La conclusión final es el corazón de la película. Siempre es invierno no es solo la historia de una ruptura ni la crónica de un encuentro inesperado. Es una meditación sobre el tiempo en una época que nos obliga a correr incluso cuando estamos rotos. Vivimos más años pero sentimos que vivimos menos. Acumulamos experiencias pero no sabemos habitarlas. Llenamos la vida de ruido para no escuchar el temblor interior. Y Trueba coloca una pregunta silenciosa en el centro de todo. Qué hacemos con nuestros inviernos. Los negamos. Los tememos. Los escondemos. O los atravesamos.


Miguel aprende que no puede seguir huyendo. Que no puede esperar que otra persona lo salve. Que la soledad no es un castigo sino un camino. Olga aprende que aún puede abrir la puerta a un otro sin perderse a sí misma. Que el deseo no entiende de normas. Que la vida aún puede sorprender incluso cuando se ha vivido mucho. La película dice algo esencial. El invierno no es un enemigo. Es un clima del alma. Y cada uno debe encontrar la forma de caminar dentro de él.

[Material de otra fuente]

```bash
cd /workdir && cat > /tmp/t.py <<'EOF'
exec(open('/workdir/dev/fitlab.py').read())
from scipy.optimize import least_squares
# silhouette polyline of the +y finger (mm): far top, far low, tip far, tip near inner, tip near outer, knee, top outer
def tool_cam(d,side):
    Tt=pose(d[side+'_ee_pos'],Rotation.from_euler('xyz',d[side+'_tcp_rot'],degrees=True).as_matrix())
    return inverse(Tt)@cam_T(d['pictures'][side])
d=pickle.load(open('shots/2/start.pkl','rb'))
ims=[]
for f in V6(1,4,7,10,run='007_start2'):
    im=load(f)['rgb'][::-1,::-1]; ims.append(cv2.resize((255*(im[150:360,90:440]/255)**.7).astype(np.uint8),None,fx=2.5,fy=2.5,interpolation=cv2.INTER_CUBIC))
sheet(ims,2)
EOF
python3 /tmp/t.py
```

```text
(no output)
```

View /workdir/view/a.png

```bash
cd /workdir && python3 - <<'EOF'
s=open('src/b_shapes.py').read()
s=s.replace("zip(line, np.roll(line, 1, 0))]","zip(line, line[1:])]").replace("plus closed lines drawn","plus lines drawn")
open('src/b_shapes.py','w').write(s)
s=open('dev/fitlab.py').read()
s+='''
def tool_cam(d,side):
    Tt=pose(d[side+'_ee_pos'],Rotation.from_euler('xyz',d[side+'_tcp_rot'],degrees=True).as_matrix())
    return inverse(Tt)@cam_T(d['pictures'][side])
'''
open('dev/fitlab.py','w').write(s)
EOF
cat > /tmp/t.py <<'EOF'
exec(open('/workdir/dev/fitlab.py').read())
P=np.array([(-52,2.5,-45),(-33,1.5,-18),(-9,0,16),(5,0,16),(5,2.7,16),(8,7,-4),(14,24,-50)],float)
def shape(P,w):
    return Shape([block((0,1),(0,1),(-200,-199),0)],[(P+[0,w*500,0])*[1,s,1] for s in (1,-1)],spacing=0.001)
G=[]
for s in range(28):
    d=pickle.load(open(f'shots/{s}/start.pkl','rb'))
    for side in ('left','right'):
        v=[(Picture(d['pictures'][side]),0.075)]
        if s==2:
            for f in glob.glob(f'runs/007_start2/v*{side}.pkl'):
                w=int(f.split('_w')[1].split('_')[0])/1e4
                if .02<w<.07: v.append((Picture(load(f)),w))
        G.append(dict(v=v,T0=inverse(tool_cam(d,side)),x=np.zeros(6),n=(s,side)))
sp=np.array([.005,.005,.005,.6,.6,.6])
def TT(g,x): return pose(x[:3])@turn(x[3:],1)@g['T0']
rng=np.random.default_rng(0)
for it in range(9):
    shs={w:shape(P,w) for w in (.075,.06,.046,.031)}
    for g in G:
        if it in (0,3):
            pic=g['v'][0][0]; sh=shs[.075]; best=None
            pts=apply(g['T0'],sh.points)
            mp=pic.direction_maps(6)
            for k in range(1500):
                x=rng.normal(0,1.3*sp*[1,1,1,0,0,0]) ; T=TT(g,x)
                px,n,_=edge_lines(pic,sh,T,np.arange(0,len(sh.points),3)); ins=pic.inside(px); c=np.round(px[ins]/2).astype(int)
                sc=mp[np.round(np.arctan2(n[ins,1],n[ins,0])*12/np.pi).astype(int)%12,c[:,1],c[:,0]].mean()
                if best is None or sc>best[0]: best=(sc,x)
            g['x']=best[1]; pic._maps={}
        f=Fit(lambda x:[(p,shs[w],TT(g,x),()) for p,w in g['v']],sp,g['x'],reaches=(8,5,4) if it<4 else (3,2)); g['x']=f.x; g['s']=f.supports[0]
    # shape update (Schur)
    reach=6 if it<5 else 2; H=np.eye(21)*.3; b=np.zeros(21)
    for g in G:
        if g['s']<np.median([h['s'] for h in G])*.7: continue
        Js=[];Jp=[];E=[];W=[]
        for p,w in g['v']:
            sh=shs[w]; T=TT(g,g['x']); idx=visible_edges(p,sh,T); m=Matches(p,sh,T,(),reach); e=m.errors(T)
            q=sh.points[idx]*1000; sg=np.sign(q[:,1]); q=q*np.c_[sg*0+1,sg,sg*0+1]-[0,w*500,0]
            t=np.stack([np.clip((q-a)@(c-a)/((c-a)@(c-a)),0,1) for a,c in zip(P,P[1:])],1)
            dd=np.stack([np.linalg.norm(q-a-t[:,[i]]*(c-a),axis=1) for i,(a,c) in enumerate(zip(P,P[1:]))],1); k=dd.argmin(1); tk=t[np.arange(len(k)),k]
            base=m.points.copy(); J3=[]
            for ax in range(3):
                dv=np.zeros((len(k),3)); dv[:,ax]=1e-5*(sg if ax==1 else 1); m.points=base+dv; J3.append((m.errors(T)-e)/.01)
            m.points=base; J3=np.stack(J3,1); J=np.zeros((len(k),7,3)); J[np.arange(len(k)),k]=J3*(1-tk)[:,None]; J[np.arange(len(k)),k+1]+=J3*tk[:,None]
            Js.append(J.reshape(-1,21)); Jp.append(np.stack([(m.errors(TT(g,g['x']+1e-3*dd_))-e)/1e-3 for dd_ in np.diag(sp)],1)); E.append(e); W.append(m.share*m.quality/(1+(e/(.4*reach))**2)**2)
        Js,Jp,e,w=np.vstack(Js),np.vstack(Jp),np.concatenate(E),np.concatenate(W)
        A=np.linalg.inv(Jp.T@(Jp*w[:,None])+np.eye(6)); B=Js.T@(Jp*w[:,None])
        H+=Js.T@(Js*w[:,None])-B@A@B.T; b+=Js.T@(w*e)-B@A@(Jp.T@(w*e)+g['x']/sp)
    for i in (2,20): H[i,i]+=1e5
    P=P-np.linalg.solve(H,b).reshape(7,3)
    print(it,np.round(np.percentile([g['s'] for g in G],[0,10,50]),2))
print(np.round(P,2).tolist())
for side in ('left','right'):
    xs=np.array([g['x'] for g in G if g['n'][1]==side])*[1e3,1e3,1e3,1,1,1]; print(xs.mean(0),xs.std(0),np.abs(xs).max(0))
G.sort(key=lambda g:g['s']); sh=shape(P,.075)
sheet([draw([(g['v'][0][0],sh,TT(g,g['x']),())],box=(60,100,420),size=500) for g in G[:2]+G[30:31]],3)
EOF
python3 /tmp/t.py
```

Al final Siempre es invierno deja una huella ambigua y profundamente humana. No hay finales rotundos ni milagros ni certezas. Hay dos personas que han aprendido a mirarse mejor. A escucharse mejor. A entender que lo importante no es garantizar un futuro sino iluminar un presente. Y el mensaje último de David Trueba es claro y devastador y luminoso. No podemos controlar el tiempo. No podemos controlar el deseo ajeno. No podemos controlar lo que se rompe. Pero sí podemos elegir qué hacemos con lo que queda. Cómo caminamos. A quién escuchamos. Qué luz dejamos entrar por nuestras grietas. Y esa elección humilde y valiente es quizá la verdadera forma de resistencia. Incluso en el invierno más frío existe un resplandor mínimo que basta para seguir adelante si nos atrevemos a mirarlo sin miedo.